Attorney General- Phil di Giuseppe
Whenever the rights of Canes Nation are being oppressed, Phil’s gloves have come off. Unless you’re last name is Rutherford, you have to respect that.
Secretary of Homeland Security- Jaccob Slavin
Despite his youth it’s becoming increasingly evident that Slavin is the least likely to allow any major mistakes for the Canes’ defense. Note to Justin Faulk: Consistency is key.
Secretary of Labor- Rod Brind’Amour
Nobody worked harder than the long-time Canes captain, and I’m guessing that he’s the guy on the end of the whistle when the Canes do their wind sprints too.
Secretary of Veterans Affairs/Education- Jay McClement/Ron Hainsey
They’re old, they’re slow, but they can at least mentor. Besides can you even name anybody that held these positions, ever? I didn’t think so.

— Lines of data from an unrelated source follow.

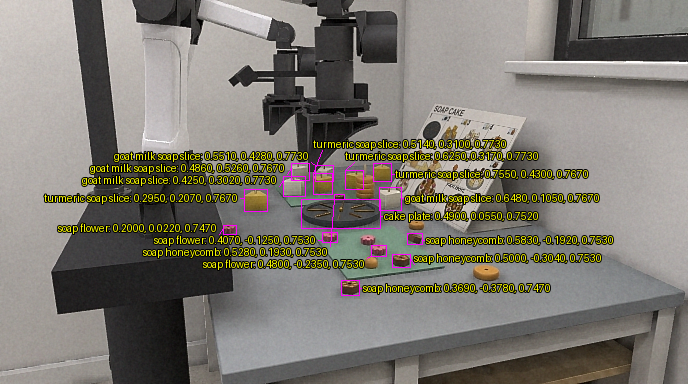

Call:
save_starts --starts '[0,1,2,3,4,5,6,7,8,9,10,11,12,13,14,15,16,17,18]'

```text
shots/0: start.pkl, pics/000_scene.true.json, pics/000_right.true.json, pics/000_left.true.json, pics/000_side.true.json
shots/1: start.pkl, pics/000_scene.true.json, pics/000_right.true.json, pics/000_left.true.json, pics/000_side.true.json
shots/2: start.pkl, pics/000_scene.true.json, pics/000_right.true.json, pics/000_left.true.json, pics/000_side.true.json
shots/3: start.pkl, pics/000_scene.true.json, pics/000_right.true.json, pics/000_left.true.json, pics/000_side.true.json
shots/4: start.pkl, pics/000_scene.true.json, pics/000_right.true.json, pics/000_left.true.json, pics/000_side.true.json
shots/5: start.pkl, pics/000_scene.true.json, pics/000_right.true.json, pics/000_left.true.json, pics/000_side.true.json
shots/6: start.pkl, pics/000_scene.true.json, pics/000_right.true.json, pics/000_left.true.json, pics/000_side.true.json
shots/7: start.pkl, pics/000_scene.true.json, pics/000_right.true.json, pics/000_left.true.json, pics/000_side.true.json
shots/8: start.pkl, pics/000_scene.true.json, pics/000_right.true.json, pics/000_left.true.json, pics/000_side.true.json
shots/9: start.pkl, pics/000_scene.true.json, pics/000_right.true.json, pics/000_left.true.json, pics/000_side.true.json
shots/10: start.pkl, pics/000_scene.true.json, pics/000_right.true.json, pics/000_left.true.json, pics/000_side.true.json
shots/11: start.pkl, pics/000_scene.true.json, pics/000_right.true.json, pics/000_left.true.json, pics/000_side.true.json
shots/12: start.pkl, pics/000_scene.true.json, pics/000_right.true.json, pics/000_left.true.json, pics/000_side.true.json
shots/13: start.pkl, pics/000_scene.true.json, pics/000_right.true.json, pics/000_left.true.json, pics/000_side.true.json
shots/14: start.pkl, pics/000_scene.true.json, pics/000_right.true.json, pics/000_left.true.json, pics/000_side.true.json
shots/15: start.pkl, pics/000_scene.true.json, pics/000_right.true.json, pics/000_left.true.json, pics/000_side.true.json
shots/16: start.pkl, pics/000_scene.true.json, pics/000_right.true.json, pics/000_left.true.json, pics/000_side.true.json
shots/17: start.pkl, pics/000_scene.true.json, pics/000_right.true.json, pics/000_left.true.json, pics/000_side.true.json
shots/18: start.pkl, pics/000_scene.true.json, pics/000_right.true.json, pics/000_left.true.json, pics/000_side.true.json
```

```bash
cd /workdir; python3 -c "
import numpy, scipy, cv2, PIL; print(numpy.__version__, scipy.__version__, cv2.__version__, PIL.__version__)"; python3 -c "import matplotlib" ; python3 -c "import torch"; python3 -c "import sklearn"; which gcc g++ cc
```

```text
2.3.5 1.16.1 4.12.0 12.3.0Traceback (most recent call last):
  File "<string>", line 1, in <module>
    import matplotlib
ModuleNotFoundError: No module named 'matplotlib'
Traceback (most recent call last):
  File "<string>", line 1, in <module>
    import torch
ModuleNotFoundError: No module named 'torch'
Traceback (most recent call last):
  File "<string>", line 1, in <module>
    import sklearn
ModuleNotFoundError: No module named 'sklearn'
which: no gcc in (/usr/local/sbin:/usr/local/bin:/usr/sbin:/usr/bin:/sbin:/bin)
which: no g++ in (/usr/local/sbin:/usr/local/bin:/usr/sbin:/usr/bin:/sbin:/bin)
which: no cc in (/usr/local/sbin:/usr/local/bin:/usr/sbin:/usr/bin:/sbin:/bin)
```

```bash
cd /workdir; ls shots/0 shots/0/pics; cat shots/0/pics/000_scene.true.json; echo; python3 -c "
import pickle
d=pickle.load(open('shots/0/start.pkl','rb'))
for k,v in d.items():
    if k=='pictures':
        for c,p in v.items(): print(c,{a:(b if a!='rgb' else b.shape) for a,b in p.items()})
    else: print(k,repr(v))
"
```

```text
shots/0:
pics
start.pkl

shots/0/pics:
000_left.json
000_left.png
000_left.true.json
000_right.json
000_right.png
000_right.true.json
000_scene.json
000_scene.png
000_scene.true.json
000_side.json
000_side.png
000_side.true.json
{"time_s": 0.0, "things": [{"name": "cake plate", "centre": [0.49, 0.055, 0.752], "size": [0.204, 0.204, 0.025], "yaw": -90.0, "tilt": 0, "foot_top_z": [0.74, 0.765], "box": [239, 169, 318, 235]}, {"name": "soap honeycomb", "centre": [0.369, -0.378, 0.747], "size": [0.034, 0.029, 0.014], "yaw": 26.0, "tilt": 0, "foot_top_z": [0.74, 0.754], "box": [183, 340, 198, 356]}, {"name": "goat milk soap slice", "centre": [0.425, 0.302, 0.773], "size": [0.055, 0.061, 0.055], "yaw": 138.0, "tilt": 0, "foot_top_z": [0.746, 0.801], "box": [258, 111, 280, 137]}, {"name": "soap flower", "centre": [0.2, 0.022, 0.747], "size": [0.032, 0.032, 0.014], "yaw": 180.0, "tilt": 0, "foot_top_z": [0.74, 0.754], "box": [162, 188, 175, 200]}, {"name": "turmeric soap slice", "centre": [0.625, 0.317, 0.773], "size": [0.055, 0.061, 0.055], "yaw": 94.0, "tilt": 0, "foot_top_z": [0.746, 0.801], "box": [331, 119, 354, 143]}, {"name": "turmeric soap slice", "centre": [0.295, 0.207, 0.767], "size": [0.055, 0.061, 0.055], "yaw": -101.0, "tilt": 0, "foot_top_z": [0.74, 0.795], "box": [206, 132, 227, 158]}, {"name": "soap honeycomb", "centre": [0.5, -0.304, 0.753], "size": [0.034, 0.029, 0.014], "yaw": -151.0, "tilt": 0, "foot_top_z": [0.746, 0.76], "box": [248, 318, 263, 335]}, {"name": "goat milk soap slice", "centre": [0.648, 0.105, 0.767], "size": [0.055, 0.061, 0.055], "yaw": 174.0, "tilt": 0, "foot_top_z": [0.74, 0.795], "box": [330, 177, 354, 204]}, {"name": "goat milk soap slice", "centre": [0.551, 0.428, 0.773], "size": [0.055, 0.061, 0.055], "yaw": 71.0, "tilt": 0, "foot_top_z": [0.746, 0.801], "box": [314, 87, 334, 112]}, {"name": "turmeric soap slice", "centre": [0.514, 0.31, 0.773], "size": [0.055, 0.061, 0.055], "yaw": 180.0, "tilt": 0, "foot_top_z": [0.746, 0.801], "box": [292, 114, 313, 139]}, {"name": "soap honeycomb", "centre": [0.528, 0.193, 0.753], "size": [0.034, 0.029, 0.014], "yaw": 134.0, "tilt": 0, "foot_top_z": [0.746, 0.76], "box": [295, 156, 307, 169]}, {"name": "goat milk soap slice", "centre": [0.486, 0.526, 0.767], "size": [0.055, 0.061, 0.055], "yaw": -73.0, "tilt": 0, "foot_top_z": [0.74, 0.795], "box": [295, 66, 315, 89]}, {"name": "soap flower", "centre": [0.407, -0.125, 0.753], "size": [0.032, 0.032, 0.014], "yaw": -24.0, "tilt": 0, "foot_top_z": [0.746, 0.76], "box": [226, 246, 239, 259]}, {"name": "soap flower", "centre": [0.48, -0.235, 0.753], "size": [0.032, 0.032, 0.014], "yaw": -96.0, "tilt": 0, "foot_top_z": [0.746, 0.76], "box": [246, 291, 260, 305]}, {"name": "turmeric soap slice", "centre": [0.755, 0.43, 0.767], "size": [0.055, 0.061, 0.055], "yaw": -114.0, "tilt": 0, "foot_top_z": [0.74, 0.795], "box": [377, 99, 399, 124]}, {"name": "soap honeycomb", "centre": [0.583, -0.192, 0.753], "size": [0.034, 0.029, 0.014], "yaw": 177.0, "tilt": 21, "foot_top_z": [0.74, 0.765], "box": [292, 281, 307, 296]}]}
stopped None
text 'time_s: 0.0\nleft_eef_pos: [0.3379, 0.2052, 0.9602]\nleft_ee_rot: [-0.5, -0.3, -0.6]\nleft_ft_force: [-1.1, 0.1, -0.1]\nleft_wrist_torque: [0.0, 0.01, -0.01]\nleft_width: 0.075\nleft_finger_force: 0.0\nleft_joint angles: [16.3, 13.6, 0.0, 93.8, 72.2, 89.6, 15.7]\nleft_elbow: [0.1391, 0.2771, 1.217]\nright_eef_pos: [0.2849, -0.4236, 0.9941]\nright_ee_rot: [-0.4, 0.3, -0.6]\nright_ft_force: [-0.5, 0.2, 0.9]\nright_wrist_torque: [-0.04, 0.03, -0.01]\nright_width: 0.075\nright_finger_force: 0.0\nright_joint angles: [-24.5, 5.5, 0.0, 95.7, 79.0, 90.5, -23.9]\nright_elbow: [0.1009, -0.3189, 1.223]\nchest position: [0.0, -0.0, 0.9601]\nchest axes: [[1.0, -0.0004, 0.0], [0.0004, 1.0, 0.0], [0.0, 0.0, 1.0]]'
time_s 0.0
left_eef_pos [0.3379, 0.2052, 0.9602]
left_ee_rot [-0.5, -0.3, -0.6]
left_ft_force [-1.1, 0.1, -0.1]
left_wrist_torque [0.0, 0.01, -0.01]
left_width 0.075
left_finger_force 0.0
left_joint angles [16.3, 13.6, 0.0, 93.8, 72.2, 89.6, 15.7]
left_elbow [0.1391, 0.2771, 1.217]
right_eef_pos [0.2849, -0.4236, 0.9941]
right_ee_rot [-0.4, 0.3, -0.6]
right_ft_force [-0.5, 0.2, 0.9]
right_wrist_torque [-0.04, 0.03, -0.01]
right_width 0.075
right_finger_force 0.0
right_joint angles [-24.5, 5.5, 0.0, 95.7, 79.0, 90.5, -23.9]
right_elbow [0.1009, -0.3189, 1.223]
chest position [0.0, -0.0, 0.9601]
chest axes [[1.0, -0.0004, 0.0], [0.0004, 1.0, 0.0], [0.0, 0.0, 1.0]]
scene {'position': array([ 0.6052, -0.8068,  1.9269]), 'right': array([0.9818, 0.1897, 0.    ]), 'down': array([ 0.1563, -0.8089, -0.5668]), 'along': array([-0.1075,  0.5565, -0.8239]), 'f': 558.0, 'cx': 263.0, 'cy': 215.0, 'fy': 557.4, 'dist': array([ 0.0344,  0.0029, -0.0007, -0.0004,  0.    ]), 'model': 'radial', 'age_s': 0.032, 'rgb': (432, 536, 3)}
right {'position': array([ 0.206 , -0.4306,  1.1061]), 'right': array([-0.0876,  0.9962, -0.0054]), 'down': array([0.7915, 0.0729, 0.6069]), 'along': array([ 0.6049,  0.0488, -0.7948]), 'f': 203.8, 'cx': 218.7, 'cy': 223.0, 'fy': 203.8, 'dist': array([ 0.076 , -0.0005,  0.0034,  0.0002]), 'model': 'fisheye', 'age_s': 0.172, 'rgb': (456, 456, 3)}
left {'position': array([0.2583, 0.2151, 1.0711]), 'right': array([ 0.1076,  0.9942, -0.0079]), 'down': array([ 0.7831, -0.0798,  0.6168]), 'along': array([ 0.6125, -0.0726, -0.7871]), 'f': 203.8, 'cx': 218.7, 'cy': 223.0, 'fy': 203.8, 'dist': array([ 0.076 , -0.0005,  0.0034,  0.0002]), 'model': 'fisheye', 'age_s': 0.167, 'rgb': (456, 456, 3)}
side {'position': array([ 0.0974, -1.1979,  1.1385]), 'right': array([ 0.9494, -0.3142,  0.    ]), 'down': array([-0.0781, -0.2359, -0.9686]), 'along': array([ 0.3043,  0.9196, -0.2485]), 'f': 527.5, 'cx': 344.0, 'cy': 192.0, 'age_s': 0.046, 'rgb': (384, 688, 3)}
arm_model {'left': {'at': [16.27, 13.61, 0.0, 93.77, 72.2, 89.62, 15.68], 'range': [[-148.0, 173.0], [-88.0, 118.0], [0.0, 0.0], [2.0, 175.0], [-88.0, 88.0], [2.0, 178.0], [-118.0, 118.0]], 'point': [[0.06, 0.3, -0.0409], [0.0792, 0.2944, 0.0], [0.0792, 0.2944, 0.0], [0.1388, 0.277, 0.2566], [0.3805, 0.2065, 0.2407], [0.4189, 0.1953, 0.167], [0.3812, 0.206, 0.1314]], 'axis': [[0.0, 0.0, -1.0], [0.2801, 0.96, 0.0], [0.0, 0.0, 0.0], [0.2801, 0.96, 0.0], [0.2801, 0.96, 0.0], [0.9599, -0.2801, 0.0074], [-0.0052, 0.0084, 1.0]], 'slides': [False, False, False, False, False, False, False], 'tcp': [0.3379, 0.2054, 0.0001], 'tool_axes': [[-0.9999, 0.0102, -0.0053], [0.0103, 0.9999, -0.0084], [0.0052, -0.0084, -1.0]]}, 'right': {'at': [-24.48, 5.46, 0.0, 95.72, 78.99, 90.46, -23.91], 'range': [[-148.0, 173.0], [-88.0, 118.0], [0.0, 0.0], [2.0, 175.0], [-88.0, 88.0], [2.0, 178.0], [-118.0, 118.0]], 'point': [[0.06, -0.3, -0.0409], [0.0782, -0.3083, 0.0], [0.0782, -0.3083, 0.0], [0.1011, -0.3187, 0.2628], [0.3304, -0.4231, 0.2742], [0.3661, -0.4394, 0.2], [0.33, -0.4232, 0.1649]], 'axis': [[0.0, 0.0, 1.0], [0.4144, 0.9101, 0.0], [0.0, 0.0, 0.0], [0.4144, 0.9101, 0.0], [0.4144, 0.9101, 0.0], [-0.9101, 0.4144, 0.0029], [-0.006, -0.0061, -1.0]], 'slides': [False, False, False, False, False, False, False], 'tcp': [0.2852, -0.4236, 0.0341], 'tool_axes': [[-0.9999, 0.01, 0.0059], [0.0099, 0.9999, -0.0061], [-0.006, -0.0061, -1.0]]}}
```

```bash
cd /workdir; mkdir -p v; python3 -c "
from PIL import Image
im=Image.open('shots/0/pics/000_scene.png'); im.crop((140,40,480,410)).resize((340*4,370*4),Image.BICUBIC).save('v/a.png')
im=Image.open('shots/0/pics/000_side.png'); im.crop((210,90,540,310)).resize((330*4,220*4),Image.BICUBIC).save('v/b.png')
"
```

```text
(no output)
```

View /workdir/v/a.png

Secretary of Energy/Transportation- Sebastian Aho, Teuvo Teravainen
I’m quickly coming to the belief that, even if he’s not on the score sheet, Sebastian Aho is everywhere else. He’s only 19, but what a versatile weapon for us. Also, Teravainen is fast. Not much else yet, but really, really fast.
Secretary of Housing and Urban Development- Brett Pesce
Ummmmm, I didn’t actually remember this was a cabinet position, but I’m guessing they’ll want the solid, little flash-less mistakes guy. Though he is from New Hampshire, a state devoid of anything urban.
Secretary of Health and Human Services- Justin Faulk
He’s spent enough time in the past few years being injured, he should know how that system works by this point.
Secretary of Agriculture- Noah Hanifin
Because nobody looks more like a stoner in their Google head shot than Noah Hanifin. Seriously, look it up.
Secretary of the Interior- Elias Lindholm
Do you know what the Interior department does? Do you know what Elias Lindholm does? Are you seriously still reading this? Wow, thanks.
Get Out and Vote, Canes Nation!
And so we put it to you, Canes Nation, who will be the leader tasked with bringing our lightly-storied franchise back to prominence once again?